Commenting on the U.S. stock market:
“Edward Yardeni, chief investment strategist at Yardeni Research, says his biggest fear is “that we have nothing to fear but the notion that there is nothing to fear.” A continued market “melt-up,” Yardeni says, would make him more “worried about a market meltdown.”” http://www.pnj.com/usatoday/article/3307177
“A stock market flashing its strongest breadth readings in 10 years is the main reason why Chris Verrone, an analyst at Strategas Research Partners, is shrugging off talk of an overbought market and betting that the market’ s momentum will continue through year-end.” http://www.thenorthwestern.com/usatoday/article/3287109
A study by Cornerstone Macro argues that few of the conditions that normally precede a major correction are actually in place.
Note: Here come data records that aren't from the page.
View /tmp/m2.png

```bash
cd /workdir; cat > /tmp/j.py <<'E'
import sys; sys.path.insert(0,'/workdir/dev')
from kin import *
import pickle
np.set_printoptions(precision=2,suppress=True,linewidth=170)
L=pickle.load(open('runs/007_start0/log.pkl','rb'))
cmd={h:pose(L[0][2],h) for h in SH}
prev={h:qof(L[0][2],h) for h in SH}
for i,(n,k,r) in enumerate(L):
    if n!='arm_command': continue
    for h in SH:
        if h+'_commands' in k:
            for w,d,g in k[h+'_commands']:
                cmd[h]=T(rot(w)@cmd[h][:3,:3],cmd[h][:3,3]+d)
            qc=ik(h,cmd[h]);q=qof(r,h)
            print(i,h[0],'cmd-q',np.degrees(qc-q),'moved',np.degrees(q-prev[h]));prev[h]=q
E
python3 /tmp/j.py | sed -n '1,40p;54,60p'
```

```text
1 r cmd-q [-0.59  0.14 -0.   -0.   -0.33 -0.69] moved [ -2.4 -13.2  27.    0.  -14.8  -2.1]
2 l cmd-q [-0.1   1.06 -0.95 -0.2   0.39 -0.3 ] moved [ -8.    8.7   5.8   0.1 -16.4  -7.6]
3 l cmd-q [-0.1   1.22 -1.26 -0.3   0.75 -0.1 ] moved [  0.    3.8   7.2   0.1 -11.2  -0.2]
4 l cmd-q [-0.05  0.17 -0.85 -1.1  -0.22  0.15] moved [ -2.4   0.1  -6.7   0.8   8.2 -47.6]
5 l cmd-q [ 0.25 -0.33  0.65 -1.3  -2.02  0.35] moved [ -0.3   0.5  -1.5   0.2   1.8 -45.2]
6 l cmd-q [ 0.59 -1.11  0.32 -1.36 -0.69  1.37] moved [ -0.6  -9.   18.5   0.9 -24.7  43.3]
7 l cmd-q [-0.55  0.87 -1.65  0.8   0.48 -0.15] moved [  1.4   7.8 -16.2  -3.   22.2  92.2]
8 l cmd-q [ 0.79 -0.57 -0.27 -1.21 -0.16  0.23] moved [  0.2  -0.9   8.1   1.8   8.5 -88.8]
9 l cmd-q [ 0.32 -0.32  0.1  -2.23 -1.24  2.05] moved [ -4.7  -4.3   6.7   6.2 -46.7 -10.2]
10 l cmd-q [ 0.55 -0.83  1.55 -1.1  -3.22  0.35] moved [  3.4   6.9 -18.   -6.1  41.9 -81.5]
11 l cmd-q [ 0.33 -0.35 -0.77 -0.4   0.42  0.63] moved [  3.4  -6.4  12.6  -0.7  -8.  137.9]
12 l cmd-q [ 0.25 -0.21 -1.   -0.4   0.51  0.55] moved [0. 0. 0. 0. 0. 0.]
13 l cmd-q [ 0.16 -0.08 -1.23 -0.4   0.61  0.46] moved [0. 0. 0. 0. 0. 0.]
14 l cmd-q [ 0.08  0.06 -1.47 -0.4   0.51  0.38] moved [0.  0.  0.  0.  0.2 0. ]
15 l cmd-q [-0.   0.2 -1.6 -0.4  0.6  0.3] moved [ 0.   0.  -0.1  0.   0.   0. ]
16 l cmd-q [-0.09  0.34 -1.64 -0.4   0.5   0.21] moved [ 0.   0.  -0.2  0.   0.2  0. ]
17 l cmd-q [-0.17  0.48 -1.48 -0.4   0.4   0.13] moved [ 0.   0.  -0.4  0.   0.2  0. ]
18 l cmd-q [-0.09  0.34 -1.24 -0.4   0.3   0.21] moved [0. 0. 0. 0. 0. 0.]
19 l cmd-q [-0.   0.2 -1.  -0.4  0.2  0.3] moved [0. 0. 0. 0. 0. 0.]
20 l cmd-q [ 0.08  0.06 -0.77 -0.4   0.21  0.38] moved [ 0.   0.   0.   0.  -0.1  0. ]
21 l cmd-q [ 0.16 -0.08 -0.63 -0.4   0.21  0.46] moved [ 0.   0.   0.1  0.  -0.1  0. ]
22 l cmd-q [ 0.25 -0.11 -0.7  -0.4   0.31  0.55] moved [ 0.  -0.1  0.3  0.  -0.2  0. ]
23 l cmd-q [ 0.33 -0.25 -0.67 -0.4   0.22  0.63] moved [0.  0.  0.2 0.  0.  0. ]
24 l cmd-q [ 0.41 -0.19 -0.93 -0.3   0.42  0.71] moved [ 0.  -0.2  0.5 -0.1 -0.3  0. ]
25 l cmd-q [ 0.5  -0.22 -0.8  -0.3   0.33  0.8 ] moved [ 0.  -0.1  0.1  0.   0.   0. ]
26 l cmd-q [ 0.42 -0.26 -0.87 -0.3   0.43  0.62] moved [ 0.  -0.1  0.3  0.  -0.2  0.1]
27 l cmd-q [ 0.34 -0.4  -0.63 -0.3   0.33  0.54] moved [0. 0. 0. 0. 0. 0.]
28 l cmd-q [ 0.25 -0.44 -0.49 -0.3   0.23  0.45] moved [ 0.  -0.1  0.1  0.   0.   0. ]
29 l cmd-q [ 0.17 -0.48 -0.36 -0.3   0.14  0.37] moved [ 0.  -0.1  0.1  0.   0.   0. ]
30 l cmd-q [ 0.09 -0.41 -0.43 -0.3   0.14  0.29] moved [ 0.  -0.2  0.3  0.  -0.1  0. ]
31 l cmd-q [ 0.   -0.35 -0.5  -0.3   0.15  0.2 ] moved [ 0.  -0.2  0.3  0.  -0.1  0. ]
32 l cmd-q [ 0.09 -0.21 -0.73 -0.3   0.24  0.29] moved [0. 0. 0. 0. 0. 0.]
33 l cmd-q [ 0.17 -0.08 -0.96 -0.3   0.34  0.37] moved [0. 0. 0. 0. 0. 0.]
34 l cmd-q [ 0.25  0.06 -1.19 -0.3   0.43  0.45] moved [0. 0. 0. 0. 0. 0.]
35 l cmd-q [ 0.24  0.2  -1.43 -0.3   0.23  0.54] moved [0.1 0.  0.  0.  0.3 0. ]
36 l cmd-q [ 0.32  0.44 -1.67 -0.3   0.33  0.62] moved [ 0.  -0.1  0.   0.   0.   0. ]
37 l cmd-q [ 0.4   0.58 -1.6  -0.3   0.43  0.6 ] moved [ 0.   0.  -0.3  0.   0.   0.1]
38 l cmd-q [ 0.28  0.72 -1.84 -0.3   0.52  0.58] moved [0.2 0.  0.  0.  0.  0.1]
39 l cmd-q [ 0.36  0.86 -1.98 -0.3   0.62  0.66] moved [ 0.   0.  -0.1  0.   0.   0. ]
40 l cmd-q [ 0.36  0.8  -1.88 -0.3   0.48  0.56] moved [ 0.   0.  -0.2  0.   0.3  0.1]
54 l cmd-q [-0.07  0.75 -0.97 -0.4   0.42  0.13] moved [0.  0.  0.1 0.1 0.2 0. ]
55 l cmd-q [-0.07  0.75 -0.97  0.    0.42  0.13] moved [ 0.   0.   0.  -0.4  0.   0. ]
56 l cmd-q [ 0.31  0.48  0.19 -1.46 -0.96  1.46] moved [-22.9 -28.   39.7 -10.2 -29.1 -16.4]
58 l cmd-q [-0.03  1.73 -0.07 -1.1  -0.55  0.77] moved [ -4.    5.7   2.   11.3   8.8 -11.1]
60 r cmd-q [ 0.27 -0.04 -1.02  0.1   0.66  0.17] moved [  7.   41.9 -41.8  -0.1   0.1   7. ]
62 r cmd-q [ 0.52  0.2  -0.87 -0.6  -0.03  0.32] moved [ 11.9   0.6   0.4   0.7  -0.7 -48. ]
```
The two factors most prevalent at the start of every 15% correction of the past 40 years — tightening monetary policy and rising oil prices — are nowhere to be seen. The study indicates that valuation levels have virtually no correlation to forward one-year returns. Historically there have been more, and deeper, corrections in “cheap” markets than in “expensive” ones.
Commenting on Fed policies:
“One of the ways the Fed has tried to ignite growth is to try to goose up stock prices or real estate to create a wealth effect,” said Ned Davis of Ned Davis Research. But he told clients in a recent report that he’s not sure that’s stimulated growth, and “some people argue that all the zero interest rates on cash have done is to push stocks up into bubble territory.” http://www.heraldonline.com/2013/10/29/5351352/its-trick-or-treat-for-investors.html#storylink=cpy
Commenting on metals and mining:
“Ned Davis Research’s Neil Leeson and Wenbo Zhou have their eye on one of the nichiest of niche ETFs: The lithium fund. They’re less interested for the investment merits than for what it says about the [lithium] market. Chiefly: Users of lithium have been on a tear. But producers of the commodity are tough hit, to an equal or greater degree than other mining stocks.” http://blogs.barrons.com/focusonfunds/2013/10/29/buy-the-lithium-etf-maybe-not-but-heres-what-it-says-about-the-market/?mod=BOLBlog
Commenting on the Indian stock market:
“”We are still cautious on banking stocks,” Jim Walker, founder and managing director of Asianomics told ET NOW. Walker is a Hong Kong-based independent economist and investment strategist. “Concern still remains on bad loans in the banking sector. India’s markets are going through a rough patch,” he said, adding that structural problems still remain high on India’s economy.” http://economictimes.indiatimes.com/markets/stocks/market-news/raghuram-rajan-works-his-magic-sensex-vaults-358-points/articleshow/24894856.cms
Commenting on infrastructure spending:
BCA Research noted that after the “austerity fervor” of the 2010 elections, Washington has seen a “sudden, steep drop” in building and restoring the nation’s infrastructure.